Mas, em contrapartida, lá você assunta e vê o que não quer; embora encucado, com a maneira ardilosa como as pessoas praticam seus negócios, pelo viés da imoralidade.
Tudo que é tipo de xarope e garrafada feitos de cascas de madeiras e folhas de árvores se encontra lá, para curar doenças, feiuras, impotência, perda de memória, obesidade, fazer "gay" virar homem, e por aí vai.
Você quer saber de novidades políticas, ações religiosas, traições, vá à barbearia localizada na rua Ceará, entre as ruas Benedito Leite e Luís Domingues. O barbeiro é conhecido como a famosa "língua de sardão", mas muito ágil na tesoura.
Este profissional, trabalhando, é afiado para conversar sobre política, crenças e futebol, é como se estivesse fazendo uma tarefa terapêutica, tanto que o cliente dorme igual cobra de igarapé na cadeira da barbearia.
Num belo e não lembrado dia, na barbearia que não tem nome e é conhecida pelo tamanho da língua do proprietário, fala de si e de todos.

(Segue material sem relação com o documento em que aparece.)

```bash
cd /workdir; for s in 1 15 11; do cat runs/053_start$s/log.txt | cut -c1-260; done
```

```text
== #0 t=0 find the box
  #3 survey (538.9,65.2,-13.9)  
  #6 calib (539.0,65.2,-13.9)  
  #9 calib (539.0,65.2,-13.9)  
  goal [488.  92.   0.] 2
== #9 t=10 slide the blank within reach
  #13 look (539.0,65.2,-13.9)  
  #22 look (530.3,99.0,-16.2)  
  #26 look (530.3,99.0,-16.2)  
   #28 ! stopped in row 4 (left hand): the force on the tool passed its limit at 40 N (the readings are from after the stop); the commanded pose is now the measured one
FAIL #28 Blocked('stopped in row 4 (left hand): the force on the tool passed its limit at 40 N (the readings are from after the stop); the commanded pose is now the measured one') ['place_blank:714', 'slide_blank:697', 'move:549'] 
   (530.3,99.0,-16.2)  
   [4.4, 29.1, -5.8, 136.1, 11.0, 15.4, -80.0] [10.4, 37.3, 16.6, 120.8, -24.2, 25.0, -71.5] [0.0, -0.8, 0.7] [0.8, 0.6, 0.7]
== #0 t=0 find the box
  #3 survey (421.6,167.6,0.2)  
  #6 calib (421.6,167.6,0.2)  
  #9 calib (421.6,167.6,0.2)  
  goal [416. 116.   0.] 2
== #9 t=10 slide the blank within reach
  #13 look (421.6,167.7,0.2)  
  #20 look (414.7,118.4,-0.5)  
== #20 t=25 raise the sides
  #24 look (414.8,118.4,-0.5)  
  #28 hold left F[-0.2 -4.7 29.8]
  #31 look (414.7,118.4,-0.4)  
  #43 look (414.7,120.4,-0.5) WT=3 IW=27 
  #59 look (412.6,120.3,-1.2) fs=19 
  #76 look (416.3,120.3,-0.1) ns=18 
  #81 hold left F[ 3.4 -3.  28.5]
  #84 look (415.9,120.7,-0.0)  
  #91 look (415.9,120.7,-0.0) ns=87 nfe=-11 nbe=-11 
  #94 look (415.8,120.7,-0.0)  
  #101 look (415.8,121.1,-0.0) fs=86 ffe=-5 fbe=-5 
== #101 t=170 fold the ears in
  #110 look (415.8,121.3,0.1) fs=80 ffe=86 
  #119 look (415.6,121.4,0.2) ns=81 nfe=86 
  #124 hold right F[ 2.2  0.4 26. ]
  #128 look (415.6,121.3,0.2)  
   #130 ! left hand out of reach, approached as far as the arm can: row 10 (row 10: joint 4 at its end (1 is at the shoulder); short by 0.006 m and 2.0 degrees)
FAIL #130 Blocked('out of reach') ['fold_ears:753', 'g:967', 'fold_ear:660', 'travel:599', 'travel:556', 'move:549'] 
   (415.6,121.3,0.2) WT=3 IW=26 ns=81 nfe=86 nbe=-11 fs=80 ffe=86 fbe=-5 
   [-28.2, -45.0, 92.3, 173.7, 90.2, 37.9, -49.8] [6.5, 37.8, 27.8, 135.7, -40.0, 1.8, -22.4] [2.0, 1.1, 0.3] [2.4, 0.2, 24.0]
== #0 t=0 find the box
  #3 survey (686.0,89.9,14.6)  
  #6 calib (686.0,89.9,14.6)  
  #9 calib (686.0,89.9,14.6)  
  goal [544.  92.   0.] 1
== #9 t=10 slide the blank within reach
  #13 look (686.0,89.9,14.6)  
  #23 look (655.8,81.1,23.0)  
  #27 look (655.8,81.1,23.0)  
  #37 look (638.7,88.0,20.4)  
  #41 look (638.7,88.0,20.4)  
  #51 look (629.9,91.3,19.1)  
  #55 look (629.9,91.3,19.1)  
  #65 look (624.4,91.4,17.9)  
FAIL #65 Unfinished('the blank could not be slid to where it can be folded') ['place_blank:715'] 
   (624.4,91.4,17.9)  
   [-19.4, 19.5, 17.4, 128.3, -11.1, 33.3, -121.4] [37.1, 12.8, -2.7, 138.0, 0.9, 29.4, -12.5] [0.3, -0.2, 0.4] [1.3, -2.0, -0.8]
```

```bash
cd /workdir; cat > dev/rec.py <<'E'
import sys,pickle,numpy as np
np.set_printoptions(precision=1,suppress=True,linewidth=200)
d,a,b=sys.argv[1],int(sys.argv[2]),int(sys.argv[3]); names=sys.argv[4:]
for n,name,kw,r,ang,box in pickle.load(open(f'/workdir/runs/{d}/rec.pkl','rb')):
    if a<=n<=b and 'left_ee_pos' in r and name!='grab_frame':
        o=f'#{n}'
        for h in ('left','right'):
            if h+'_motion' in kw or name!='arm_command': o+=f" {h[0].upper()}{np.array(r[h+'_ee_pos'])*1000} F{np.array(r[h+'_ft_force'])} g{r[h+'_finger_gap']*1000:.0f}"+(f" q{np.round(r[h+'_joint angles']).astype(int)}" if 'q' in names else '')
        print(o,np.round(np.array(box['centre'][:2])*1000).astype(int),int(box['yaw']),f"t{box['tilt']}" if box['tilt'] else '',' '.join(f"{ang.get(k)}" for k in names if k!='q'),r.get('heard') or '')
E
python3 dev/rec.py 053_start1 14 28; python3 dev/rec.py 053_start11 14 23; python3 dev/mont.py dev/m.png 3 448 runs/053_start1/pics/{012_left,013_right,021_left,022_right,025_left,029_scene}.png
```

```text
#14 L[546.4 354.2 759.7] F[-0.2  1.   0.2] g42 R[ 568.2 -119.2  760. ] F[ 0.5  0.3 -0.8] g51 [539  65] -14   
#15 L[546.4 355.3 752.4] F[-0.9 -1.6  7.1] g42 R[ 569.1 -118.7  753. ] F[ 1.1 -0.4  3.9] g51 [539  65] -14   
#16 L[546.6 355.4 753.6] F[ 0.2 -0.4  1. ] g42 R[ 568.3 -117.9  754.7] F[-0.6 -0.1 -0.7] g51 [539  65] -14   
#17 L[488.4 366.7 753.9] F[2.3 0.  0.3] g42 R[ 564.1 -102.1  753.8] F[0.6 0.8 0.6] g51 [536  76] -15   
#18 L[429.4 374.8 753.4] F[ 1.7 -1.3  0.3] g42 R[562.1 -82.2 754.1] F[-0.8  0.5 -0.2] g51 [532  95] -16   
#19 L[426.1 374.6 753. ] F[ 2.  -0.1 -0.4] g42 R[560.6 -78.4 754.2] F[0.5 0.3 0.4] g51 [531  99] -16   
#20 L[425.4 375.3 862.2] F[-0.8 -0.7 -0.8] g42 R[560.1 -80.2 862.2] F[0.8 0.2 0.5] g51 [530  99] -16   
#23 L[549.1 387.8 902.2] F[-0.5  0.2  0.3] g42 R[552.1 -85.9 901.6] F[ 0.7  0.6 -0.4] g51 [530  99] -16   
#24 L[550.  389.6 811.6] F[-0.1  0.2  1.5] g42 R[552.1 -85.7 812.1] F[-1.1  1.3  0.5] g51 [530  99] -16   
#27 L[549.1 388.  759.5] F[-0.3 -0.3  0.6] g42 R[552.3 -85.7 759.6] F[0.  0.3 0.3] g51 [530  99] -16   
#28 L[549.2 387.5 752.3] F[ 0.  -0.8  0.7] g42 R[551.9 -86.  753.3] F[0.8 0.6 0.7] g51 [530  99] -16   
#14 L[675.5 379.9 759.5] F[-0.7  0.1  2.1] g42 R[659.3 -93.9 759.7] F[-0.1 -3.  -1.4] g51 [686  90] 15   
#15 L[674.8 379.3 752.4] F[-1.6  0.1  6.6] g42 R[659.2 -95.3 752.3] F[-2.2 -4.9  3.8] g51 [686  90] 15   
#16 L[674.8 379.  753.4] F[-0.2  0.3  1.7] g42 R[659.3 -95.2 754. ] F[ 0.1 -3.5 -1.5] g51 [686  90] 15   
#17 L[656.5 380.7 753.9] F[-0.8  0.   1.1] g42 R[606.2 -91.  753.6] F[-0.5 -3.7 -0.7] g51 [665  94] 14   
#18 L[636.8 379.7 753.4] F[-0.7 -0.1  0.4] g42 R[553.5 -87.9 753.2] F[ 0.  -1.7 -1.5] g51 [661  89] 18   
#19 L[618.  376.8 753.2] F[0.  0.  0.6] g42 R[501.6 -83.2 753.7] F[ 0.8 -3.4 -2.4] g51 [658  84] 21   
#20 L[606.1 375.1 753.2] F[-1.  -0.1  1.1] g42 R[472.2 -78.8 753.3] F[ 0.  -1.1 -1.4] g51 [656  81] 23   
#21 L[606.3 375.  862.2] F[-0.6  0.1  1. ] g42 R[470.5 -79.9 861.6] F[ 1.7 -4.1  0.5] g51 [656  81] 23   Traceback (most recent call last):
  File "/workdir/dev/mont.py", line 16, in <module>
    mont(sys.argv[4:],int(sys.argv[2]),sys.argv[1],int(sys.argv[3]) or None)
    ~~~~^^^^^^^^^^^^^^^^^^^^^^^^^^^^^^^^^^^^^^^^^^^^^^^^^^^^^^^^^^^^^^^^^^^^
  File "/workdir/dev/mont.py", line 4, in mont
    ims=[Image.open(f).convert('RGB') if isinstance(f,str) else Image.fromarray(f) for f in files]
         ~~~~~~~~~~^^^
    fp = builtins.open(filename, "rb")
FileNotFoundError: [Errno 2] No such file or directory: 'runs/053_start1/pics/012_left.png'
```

O freguês chega com um bigode daquele bem cheio, semelhante aos desses caras da equipe do descobridor dos setes mares, dizendo para o rei da tesoura que tinha R$ 2,50 para tirar o bigode, sendo que o serviço completo sai por R$ 5,00.
O barbeiro vestiu o infortunado cliente, com aquele pano tradicional, com cheiro de mofo, com concentração de suor de pescoço e sovaco, passando aquela pasta espumante na cara do indigesto freguês.
Massageando com as mãos, com aquele cheiro de incenso de igreja, sedando o paroquiano na cadeira, sempre conversando e barbeando como sogra cantando para fazer o neto dormir.
Quando terminou o trabalho, acordou seu cliente. O depilado, olhando para o espelho, espantando-se pelo que viu, perguntou: "Que diabo é isso, só uma banda do bigode?!". "Sim, senhor".
"É correspondente somente ao valor de Dois e Cinquenta, tão logo consiga o restante completaremos o trabalho de retirada do resto de seu bigode", informou solenemente o experiente barbeiro.
"Oxente! Você não tem coração?!", choramingou o cliente. "Não. Barbeiro é como ortopedista, tira só o que é necessário, no retorno se conclui os serviços. Dependendo muito do estado espiritual do cliente".
- Quer dizer que aqui se faz qualquer negócio? Alongou o infeliz.
- Por enquanto, sim. A tendência é de piorar.
"O barbeiro nos deixa de cara limpa, nos deixa apresentáveis".
Tenha um ótimo domingo.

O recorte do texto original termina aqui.